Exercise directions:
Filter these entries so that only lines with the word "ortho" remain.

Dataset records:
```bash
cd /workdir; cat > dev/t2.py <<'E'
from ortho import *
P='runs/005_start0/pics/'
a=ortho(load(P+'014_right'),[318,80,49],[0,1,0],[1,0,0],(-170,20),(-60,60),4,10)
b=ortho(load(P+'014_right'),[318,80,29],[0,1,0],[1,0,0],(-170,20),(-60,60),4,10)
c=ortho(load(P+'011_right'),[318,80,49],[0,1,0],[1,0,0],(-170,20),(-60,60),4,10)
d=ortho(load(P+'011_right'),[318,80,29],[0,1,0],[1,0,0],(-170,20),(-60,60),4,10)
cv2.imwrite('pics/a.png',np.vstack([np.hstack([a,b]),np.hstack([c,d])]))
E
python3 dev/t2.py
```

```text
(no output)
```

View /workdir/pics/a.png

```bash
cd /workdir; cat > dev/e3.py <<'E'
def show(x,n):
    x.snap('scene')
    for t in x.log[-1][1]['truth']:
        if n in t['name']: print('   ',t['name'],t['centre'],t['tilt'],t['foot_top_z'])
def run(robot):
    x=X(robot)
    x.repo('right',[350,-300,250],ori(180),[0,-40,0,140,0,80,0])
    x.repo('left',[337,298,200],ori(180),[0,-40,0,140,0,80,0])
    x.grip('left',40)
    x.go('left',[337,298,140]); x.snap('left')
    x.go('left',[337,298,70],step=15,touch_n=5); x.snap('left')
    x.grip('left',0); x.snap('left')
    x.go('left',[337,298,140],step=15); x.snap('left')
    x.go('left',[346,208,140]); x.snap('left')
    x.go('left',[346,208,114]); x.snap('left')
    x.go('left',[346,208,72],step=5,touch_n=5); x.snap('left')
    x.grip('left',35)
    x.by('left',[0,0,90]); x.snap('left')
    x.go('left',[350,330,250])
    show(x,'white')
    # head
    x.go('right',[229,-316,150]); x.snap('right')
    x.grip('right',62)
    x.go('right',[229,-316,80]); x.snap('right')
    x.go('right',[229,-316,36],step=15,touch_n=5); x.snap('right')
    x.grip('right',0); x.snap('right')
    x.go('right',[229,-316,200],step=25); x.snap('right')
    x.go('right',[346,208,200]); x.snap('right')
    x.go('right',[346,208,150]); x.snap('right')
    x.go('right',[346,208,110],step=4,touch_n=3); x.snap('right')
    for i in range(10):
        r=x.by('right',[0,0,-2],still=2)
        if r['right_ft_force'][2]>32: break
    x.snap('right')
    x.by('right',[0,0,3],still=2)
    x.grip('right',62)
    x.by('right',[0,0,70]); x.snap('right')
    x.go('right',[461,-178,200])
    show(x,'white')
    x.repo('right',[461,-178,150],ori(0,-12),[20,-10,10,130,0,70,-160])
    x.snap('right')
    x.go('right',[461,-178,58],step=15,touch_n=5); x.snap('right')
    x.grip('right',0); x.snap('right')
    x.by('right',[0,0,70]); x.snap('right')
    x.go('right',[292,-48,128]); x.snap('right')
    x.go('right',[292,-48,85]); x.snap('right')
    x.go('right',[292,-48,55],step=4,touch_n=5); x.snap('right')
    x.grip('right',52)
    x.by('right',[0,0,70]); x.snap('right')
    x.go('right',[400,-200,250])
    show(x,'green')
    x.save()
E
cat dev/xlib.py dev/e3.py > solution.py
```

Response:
from ortho import *
a=ortho(load(P+'014_right'),[318,80,49],[0,1,0],[1,0,0],(-170,20),(-60,60),4,10)
b=ortho(load(P+'014_right'),[318,80,29],[0,1,0],[1,0,0],(-170,20),(-60,60),4,10)
c=ortho(load(P+'011_right'),[318,80,49],[0,1,0],[1,0,0],(-170,20),(-60,60),4,10)
d=ortho(load(P+'011_right'),[318,80,29],[0,1,0],[1,0,0],(-170,20),(-60,60),4,10)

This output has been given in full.